Two mornings ago, I woke up in a funk. My neck hurt, my head hurt, my face hurt, and I couldn’t breathe through the humid, pollen-saturated air. It was dark and cloudy and the feeling of the day was the worst kind of oppressive (if there ever can be said to be a good kind!). My morning at work was unproductive. I sent a few emails, created a few accounts on our database, started a folder for Monday’s board meeting agenda and attachments. Even the fresh-baked muffins my boss brought for us (side note: happy administrative professionals’ week/day/whatever) couldn’t quite lift my mood.
As is usual at lunch, my coworker fetched me to go for our midday stroll – which may be a little bit of a misnomer, as we walk briskly and somewhere between three and four miles – and it was still gray. I glumly stumbled to the bathroom and changed from pencil skirt to compression capris and pink flats to tennis shoes before stumbling glumly down the back staircase and out into the fresh (HA) air.
And then! The wind rose. The clouds cleared. The sun peaked out and in the space of a block, the weather went from hideous to stunning.
It was as if my morning had never happened. My lingering food-guilt from having the muffin dissipated. I practically skipped up the killer hill we elected to tackle. The walk, in short, was awesome.
Once back in the office, my mood started to flag again. My headache returned. I ate another muffin out of directionless stress and I was buried in guilt over it half an hour later (not helped by the fact that I spent the weekend eating junk food – yes, it was vacation, but the sheer amount that I had felt like a four-day long binge).

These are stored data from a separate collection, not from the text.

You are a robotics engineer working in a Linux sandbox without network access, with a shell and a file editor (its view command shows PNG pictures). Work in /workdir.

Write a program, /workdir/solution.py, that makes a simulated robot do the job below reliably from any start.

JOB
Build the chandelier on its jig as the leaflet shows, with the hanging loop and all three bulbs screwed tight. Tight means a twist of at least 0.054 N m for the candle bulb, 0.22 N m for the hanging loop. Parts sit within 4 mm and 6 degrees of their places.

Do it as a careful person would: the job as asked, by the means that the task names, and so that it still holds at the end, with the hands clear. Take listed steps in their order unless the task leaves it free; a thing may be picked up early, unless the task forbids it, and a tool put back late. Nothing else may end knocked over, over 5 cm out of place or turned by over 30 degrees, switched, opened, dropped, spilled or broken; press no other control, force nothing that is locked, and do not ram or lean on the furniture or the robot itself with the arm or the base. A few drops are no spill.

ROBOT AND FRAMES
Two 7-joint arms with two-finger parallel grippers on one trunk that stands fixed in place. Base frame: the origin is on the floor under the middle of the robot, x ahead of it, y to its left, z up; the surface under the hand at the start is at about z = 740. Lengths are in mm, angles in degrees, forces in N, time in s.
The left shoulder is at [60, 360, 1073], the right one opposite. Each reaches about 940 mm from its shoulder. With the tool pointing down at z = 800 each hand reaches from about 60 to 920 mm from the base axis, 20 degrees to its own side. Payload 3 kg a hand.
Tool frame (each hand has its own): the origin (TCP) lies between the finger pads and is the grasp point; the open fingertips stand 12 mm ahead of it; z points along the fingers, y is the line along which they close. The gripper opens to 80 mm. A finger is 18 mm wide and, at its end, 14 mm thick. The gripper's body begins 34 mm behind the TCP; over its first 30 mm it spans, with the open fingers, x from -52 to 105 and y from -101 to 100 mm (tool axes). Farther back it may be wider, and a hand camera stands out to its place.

Clouds make me cranky. Wait, correction. I am a naturally cranky person, and clouds make it worse. They separate me from my precious sunlight, the sunlight that absolutely does not love me back, as my bright red shoulders and forehead can attest.
Storms, though, excite me. There’s power in them and a forward-rushing that gives me a huge boost of energy. I wonder sometimes if my dislike of clouds is related to them being dirty teases, promising me a storm that never comes.
Case in point, yesterday morning. I was woken up by thunder and it was awesome. I was revved. I was happy. I was ready to go. Then the thunder stopped, and it was just rain, and like a thumbtack in a basketball I went from totally pumped to totally deflated. I think I used that simile correctly but I’m not too up on sports equipment.
It’s not that I’m incapable of being happy when I’m not in the sun. I’m frequently quite pleased when I’m sitting in a dark room on a computer like the basement-dweller I am at heart. But the weather has an awfully strong effect on my mood, and one that has either gotten stronger over time or I’ve never noticed to this extent before.
The clinical term for this type of phenomena is Seasonal Affective Disorder, or the aptly-acronymed SAD. Seasonal Affective Disorder refers more to pervasive low mood relating to the seasons changing, rather than the sun hiding behind a cloud, so it doesn’t entirely apply here. However, it does lend credence to the idea that the presence or absence of sunlight can, and does, have a profound influence on mood. There’s fairly strong evidence that moving towards the equator, where the sun is stronger, can even completely cure SAD. I guess I didn’t move equator-wards enough.
Clearly my mood being tied so closely to the weather is less than healthy, but it’s not uncommon. Now that I’m more consciously aware of it, I’m trying to harness the power of sunlight to be extra productive when it’s lovely out, so that I’m free to wallow a little when it’s gross. Like everything in life, it’s all about finding a balance. And like my childhood self who fell over a lot, I’m not good at balance, but I sure am trying.
(As an aside: this blog has 2,000 views and 20 comments and the numbers being sort of even like that make me really happy. Thank you all!)